Saturday, May 10, 2008

Half an orange life

Owing to the regrettable fact that, as of now, my hopeless excuse for an existence revolves chiefly around Neanderthal Man, my mother, a boring job and a flat devoid of furniture with an irritating doorbell, a pothead and an obsessive compulsive maniac for flatmates (well best friends anyway), oh and a Maruti 800 that doesn't know its arse from its nose, my blogging habits may reflect the same.

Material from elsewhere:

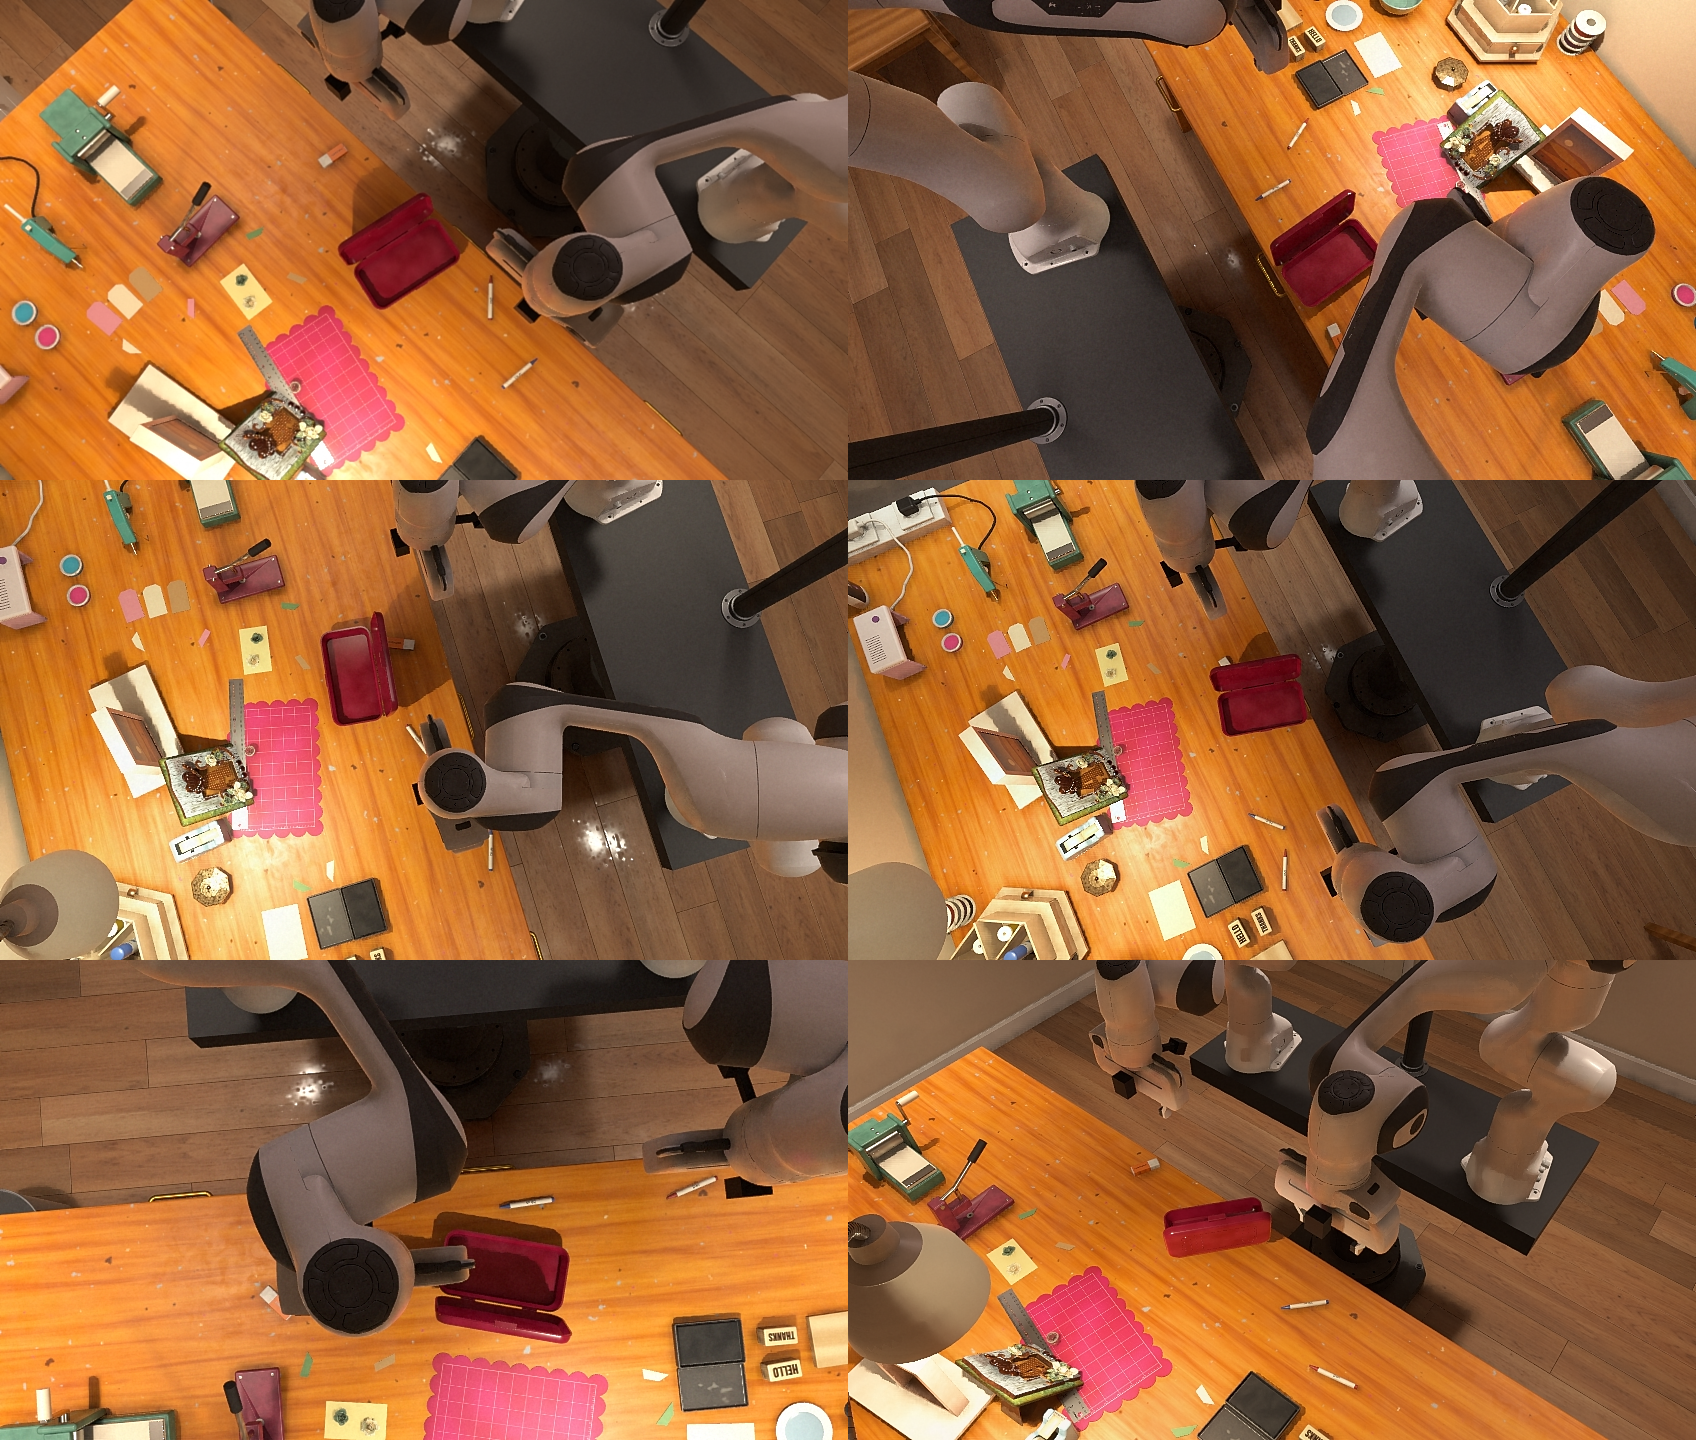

Take for example Neanderthal Man (NM): When i first saw the guy sitting across the room all alone at a mutual friend's party, i hadn't the faintest inkling that i would end up falling haplessly in love with him only to find myself three years down the line practically engaged and practically gagging at the thought of waking up to his cheerful smile for the rest of my waking life *ugh*- man spare me the hope and pass me the booze- we're all going to die like rats when the global warming shit hits the fan anyway. He is everything I'm not- enthusiastic, cheerful and stupid. It's taken me three long years to figure that one out but hey, i love the morbidly cheerful bastard inspite of having serious homicidal feelings for him that are getting more frequent as the wretched weather gets hotter. Here's what he does on an intolerably hot summer day: he wakes up early, runs 3 kilometres, buys breakfast and insists on waiting patiently outside my front door until i'm awake enough to let him in (the pothead is stoned-asleep and the OC maniac refuses to answer morning rings); then he sits in his shorts on the terrace and smiles at all the aunties as they come upstairs to hang out their washing- "tanning" he calls it- i call it "a recipe for skin cancer". Then he gets sun burnt, comes downstairs, i panic and put aloe on the burns, scold him for his stupidity and then stalk off to watch the football highlights on the telly as flatmates curse loudly from respective rooms.
He sulks because i don't pay any attention to him after the aloe medication and the scolding. too bad i say- he's a grown man, he should know better than to flash his upper torso at aunties upstairs using that flimsy excuse of sunbathing. If he were to die from cancer i would put his remains in a bottle and remain single and celibate forever. Now that would be a terrible thing to happen. So, i keep reminding him, that while he may be very tempted to try things like bungee jumping and heavy metal concerts, i would much rather curse him alive than dead. As much as i would be disgusted at the thought of admitting it, i do love the stupid bastard.
Neanderthal man is a constant source of entertainment and Darshini breakfast (Note to self: must teach NM to cook. I can't take this oily vada crap any longer) I'm the simplest girlfriend he could ever have; i don't ask for presents or expect him to remember important dates (Hell i can't remember them myself)- the most i will ask for is a tenner pack of Kings from the neighbouring paanwalla. I even wear his discarded clothes, can tell the difference between a three-plate and four-plate clutch and coherently explain the meaning of the phrase "pedal to the metal."
Neanderthal Man still expects me to open the door at seven in the morning on weekends, inspite of past experience involving curses on his unborn children, threats to never see him again if he didn't go home and calling his Mom to tell her where he had disappeared to that early in the morning.
But the man will still insist on ringing the doorbell at seven in the morning on a saturday- now what in the name of Beelzebub, do i do about that!